二年目の春・6

「地震や火山の噴火の予知は出来ないんですか?」

「出来るぞ。 自然地震とか噴火ならほぼ百パーセントで。 魔法協会でもやってんじゃないかな。 精度はともかくとして。」

「関東魔法協会では一応予知の研究はしてるようですが現状では資質のある人間が個人で予知するしかなく、やはり当たり外れがあるらしいです。」

その後話は非常食から地震などの災害と魔法や魔法協会の関わりについての話となり、さよが普通に横島に対して地震の予知が出来るのではと尋ねると横島は相変わらずの軽い口調でほぼ出来ると断言した。

横島としては魔法技術が発達したこの世界なら予知もしてるのではと軽く言うものの、どちらかというと霊能に分類する予知は未熟らしい。


「地震はなぁ。 大きいのは地殻変動に関わるから下手に防ぐと他に歪みがいくからな。 ハニワランドなんかだとさ……。」

ちなみに異空間アジト内では地震は世界管理システムにより完全予知されているので予知されたらハニワ兵達が地震対策をして避難をしている。

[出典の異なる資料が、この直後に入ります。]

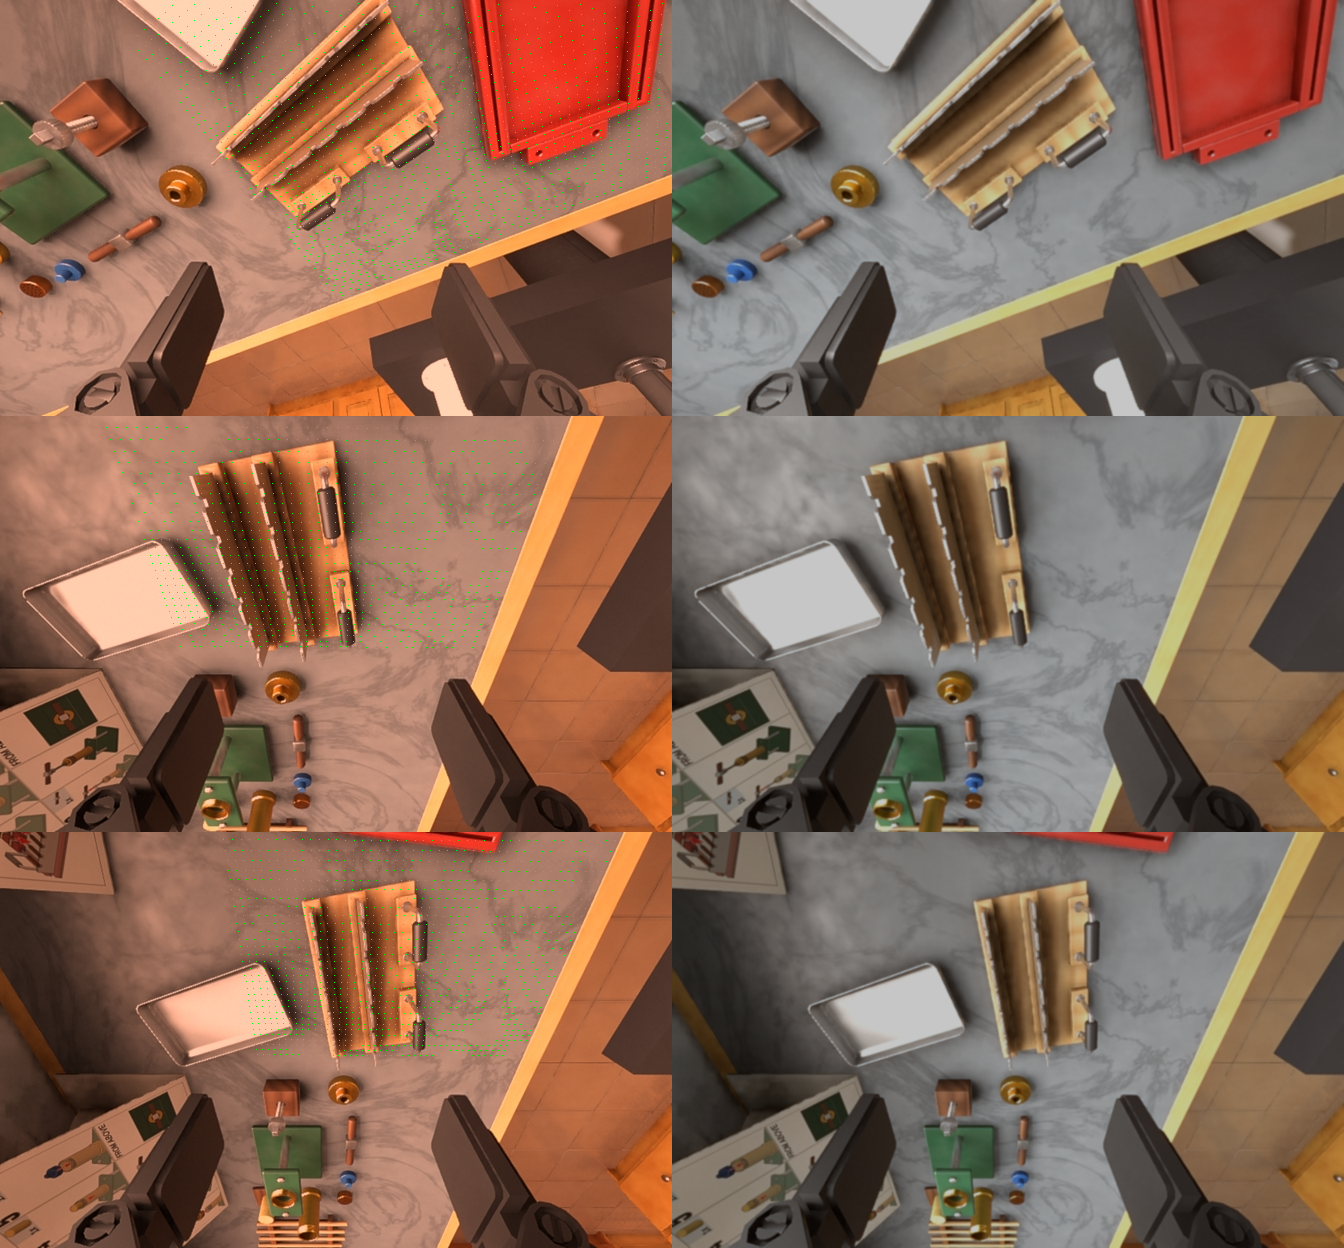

地震は地殻変動など惑星のバランスに関わるので下手に抑えるとろくなことにならず、あまり酷い場合を考慮して大地震になる前に地震を人工的に起こして大地震になる前の軽い地震を複数回起こして済ませる分震計画はあるが、人口密度などあってないような異空間アジトではハニワ兵が避難した方が早く実行したことは未だなかった。


「結局避難するのが一番いいんですね。」

「まあな。 やろうと思えば不可能な訳じゃないけど、自然に逆らってもいいことないからな。 津波くらいなら防ぐの難しくないけど。」

一方夕映とのどかは自分達の世界より技術が進んでいる異空間アジトですら、地震からは避難するのだと聞いてホッとしたような少し残念なような複雑な心境だった。

正直もっと画期的な地震を無くすような方法があるのかと期待もしたからであるが、同時に逃げるのが一番確実で効率的だと言われると確かにそうなんだろうなと改めて実感する。



「タマちゃん地震ってわかる?」

「しってるよ。 ゆれるんだよね!」

「そかそか。 それじゃあ地震が来たらどうするか教えるわ。」

一方フロアでは木乃香が遊んでいたタマモを捕まえてに防災教育をしようとしていた。

日頃から横島と一緒が多いタマモであるが散歩に出かけたりと意外に行動範囲が広いので、地震があった時の行動を教えねばと思ったらしい。

実は先日茶々丸と共に火事を見つけた後には119番に電話することや一人で近寄らないことなど木乃香達に言われていて、この日はちょうど学校でも授業があった地震について教えるようだ。


「安全な場所で揺れが収まるのを待つんやけど、外に居る時は庭を囲む塀とかおうちの壁から離れなあかんで。 崩れて来たら危ないんや。」

幸いなことに学校の授業で使った最新版の麻帆良防災マニュアルがあるので、タマモにそれを見せながら危ない場所から離れることや落ち着いて避難することなど一つ一つタマモにも分かるように丁寧に教えていく。

ちなみに避難所に関しては近隣にある麻帆良学園第三初等部校舎が避難所に指定されていて木乃香達の女子寮と同じ避難所となっているが、避難所として使われたのは近年では去年の暮れの雪が積もった日や台風くらいしかなく地元民でも避難した経験がない者がほとんどだったりする。

幼い子供が居る場合は近所の危険な場所や避難経路の確認などした方がいいので木乃香は次の休みにでもタマモと近所の危険な場所の確認や避難経路を散歩しようと言いタマモを喜ばせていた。